A component, or package, is a set of cohesive classes. In PHP applications, it is usually homogeneous to a folder, or a one of the highest level namespaces. Examples of components are Zend_Auth, sfYaml, Doctrine\DBAL or Doctrine\ORM.

There are also different levels of abstraction for components: Doctrine\ORM\Metadata is a subcomponent of Doctrine\ORM.

If you are reading this article, of course there is no reason to explain the term class.

A dependency (which can be established between classes or interfaces or abstract classes or components) is defined as follows. If A depends on B, in case we delete B from the codebase, A ceases to work, even in its own unit tests. In fact, if we can break the dependency in unit test, than there is not a dependency at all.

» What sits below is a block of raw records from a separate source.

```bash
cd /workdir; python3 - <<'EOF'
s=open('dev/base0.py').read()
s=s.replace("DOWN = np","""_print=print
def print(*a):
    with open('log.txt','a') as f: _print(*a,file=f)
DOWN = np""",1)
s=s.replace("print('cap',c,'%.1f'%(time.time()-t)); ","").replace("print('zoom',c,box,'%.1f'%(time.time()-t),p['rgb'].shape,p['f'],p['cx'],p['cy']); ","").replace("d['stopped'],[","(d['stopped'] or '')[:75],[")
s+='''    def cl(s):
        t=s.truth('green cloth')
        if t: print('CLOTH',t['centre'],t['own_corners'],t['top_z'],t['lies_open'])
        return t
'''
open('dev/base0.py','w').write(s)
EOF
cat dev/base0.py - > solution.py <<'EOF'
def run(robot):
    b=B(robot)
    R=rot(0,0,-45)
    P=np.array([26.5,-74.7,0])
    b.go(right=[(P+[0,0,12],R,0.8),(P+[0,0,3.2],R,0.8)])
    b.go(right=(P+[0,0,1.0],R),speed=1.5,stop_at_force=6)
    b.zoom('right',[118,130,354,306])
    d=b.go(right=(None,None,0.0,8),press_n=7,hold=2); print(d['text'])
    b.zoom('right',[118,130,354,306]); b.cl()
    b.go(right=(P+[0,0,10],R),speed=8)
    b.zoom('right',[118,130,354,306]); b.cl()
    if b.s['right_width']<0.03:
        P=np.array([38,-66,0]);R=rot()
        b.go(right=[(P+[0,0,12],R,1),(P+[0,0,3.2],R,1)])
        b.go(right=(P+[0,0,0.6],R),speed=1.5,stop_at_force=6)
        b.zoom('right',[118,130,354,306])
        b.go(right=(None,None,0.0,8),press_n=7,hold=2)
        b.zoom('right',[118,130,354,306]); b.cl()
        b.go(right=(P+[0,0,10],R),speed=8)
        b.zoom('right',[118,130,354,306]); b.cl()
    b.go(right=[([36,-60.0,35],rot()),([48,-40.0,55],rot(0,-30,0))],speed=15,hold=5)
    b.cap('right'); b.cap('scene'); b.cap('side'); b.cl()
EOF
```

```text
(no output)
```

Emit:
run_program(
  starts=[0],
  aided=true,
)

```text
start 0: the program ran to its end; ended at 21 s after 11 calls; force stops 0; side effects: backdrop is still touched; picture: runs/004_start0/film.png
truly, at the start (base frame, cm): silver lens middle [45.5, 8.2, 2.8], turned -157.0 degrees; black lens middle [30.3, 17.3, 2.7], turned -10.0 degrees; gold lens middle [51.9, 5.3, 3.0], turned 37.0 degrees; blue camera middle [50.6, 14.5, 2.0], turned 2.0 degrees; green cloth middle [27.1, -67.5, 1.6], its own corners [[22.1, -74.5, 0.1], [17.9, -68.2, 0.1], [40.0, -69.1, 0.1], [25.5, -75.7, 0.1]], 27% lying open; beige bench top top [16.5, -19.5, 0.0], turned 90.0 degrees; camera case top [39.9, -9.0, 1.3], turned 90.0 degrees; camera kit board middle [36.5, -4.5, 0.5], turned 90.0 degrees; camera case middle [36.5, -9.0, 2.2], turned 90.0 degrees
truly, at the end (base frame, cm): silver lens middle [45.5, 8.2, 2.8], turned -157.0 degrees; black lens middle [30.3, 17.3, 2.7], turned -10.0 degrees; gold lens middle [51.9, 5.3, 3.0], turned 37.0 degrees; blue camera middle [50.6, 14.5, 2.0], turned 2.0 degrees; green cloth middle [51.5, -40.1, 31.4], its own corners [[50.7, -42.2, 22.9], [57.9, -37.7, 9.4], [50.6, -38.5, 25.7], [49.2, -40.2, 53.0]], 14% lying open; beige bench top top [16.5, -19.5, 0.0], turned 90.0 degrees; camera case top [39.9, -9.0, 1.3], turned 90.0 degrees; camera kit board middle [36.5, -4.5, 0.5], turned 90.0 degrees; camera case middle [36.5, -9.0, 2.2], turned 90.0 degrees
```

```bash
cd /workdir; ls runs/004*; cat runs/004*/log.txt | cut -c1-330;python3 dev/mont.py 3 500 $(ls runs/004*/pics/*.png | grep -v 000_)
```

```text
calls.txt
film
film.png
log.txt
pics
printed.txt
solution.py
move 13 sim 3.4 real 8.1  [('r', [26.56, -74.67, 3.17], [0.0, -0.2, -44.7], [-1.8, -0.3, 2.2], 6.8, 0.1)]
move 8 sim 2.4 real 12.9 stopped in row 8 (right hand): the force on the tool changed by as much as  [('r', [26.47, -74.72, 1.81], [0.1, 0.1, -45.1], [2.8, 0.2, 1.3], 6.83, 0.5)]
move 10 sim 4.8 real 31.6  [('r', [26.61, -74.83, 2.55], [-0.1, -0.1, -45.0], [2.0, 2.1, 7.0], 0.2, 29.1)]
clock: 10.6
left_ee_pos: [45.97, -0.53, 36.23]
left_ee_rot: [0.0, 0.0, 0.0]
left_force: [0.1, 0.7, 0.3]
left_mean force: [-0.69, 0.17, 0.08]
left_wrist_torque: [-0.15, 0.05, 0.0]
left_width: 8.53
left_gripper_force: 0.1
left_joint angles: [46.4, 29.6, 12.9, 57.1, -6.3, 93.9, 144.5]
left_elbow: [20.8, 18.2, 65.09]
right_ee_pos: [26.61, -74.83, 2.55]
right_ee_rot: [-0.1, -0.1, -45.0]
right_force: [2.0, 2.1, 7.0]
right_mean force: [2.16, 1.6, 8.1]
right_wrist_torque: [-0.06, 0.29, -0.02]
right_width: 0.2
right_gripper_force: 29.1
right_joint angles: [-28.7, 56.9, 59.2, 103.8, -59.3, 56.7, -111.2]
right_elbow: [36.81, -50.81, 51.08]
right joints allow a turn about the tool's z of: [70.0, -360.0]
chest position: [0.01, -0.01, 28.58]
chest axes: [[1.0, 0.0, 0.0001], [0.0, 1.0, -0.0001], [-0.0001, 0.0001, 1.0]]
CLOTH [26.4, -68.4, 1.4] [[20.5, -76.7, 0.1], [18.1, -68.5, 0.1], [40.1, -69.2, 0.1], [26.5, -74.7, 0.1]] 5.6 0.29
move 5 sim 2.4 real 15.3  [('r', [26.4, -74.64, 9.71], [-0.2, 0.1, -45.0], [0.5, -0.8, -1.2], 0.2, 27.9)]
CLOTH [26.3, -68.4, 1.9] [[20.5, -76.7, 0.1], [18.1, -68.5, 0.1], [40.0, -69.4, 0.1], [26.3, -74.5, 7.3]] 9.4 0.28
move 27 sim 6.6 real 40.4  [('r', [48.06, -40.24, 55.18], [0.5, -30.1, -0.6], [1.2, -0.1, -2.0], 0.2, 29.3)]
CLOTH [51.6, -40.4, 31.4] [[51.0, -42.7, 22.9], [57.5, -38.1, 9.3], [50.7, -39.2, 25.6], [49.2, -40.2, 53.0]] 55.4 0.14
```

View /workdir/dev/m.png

The cease to work errors reside at the level of parse errors or unit tests error, where the class is really tested as much as possible in isolation.
For example, if Car depends on AbstractEngine, since it takes it as a collaborator in its constructor, it can't be instantiated in unit tests without AbstractEngine, but it can without a concrete implementation (with a mock - generated or handrolled - for example). If Car extends AbstractCar instead, its source file can't even be included without its dependency.

Corollary

If even only one class (or interface) A from a component P depends on a class (or interface) B from a component Q, the component P depends on the component Q. We can't delete Q without the class A ceasing to work, so that the component P becomes incomplete and not functional (probably not only by name but also by fact, since the other classes may have dependencies on the broken A).

The pattern

The Separated Interface pattern prescribes to define an interface into a package P but implement it in another one Q. The goal of the pattern is one of the most noble in software engineering: breaking dependencies.

In our example, Q depends now on P, but P does not depend on Q. The dependency is now backwards with respect to the classic solution of keeping interface and implementation together.

In fact, this pattern is commonly used to implement Dependency Inversion: if the interface was kept with its implementation, P would have dependended on Q. There are obviously various techniques to realize then instantiation and lifecycle management (such as Dependency Injection or a Service Locator).

When using this pattern, higher-level components do not depend anymore on lower-level ones, but only on their own abstractions, contained in them. Different implementations for the lower-level components can be used.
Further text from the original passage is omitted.